Как два маленьких лесных озерка, лежали они перед ним, как два болотца, коричневое илистое дно которых, высвеченное солнцем, являет всю головокружительную глубину неба, глядящегося в них... Так глубоко уводили эти глаза – и вели будто сквозь леса, одолеть которые возможно не за дни, недели и месяцы, а лишь за тысячелетия. И тем самым они заключали в себе как лес Монтефаля вот это одно приключение – все мыслимые приключения на земле, вообще всю жизнь, которая навек пребывала плененной в подобных лесах и покоилась в них, как сон в дремлющем теле: тяжелый и сладкий сон о замках и селениях, битвах и странствиях, о пыльных лентах бесконечных дорог, о пряди волос на виске под кружевным или раззолоченным чепцом, о щемяще-зеленом блеске залитых солнцем лесных полян – и, конечно, о синих просторах морей. Но сеньор Руй продолжал углубляться в эту золотисто-коричневую даль, все шире распахивавшуюся, вспыхивавшую зелеными искрами, открывавшую все новые подробности: вон в том пятнышке обнаруживался целый пейзаж, высокая заброшенная гулкая мельница стояла в устье тихой долины, где густые сочные травы гляделись в скользящее зеркало медленного ручья, коричневое дно которого высвечивалось заходящим солнцем... Все дальше проникал сеньор Руй, и на короткий миг – не дольше одного вздоха – он вырвался из этого необъятного леса наружу, и обернулся, и увидел, как вольный рыцарь Родриго де Фаньес едет по лесу верхом на коне, останавливается со своим пажом на поросшей тонкими альпийскими травами плоской вершине или стоит вот тут, лицом к лицу со змеем; и теперь сеньору де Фаньесу не стоило никакого труда охватить твердым, властным взглядом все, что когда-либо довелось пережить этому покрытому мерцающей серебряной и стальной броней человеку, замечтавшемуся здесь перед драконом, – собрать все это в скудную котомку за его плечами, и гляди-ка: ноша оказалась легка.

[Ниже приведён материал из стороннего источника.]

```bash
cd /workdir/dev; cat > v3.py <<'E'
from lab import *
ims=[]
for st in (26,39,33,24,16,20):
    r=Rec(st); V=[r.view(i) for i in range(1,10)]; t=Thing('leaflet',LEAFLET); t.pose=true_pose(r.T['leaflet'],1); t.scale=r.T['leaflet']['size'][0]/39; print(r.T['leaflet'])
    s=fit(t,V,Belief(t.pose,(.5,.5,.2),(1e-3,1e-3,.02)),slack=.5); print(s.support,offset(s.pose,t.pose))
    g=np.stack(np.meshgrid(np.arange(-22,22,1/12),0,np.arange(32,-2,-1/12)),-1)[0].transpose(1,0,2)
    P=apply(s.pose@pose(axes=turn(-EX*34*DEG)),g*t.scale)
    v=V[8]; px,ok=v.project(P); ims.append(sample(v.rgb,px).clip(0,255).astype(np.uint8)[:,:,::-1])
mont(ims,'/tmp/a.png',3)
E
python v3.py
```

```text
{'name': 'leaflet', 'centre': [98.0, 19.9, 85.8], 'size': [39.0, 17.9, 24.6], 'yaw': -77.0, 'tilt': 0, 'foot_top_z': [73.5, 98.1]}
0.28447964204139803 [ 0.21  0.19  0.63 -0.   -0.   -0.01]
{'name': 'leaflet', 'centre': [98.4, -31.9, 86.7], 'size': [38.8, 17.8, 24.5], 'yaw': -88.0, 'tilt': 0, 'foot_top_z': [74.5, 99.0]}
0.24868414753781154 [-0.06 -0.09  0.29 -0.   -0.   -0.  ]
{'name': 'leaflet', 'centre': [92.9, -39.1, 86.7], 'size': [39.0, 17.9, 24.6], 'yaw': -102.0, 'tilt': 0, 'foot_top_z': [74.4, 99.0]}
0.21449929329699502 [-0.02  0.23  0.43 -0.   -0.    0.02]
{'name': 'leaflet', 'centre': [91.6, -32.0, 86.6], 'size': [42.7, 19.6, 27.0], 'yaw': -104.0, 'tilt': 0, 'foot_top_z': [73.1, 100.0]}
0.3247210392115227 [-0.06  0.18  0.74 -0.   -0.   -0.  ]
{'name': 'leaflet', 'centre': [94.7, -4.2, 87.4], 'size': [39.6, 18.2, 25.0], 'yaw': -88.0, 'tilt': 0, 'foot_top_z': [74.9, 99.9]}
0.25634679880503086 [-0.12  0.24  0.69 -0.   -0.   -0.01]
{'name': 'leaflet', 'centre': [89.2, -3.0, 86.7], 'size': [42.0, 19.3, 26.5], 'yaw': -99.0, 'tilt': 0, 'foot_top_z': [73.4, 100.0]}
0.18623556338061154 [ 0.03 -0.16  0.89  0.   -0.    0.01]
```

Что же касается дракона, то он, судя по всему, не испытывал ни малейшего желания сожрать закованного в металл человека, пахнувшего лишь сталью, серебром и кожей. А может, он просто был сыт. Однако от взгляда этого крохотного существа, бесстрашно впивавшегося в его глаза, ему, похоже, стало не по себе.
И он оттянул голову шага на два, на три назад.
А сеньор Руй, решивший, что чудовище, как это обычно делают змеи, приготовилось выбросить голову для нападения, низвергся с облаков своих грез в собственный стиснутый правый кулак, меч сверкнул, взлетел вверх, и сеньор Руй сделал выпад, причем лезвие меча при ударе издало дребезжащий звук, будто им вслепую рубили наотмашь в мастерской жестянщика или на свалке щебня; и этот лязг яснее всяких слов сказал о никчемности меча и о его бессилии. Однако что-то промелькнуло в воздухе, отлетев в сторону, в придорожные кусты: то была верхушка фиолетового рога, красовавшегося на лбу дракона.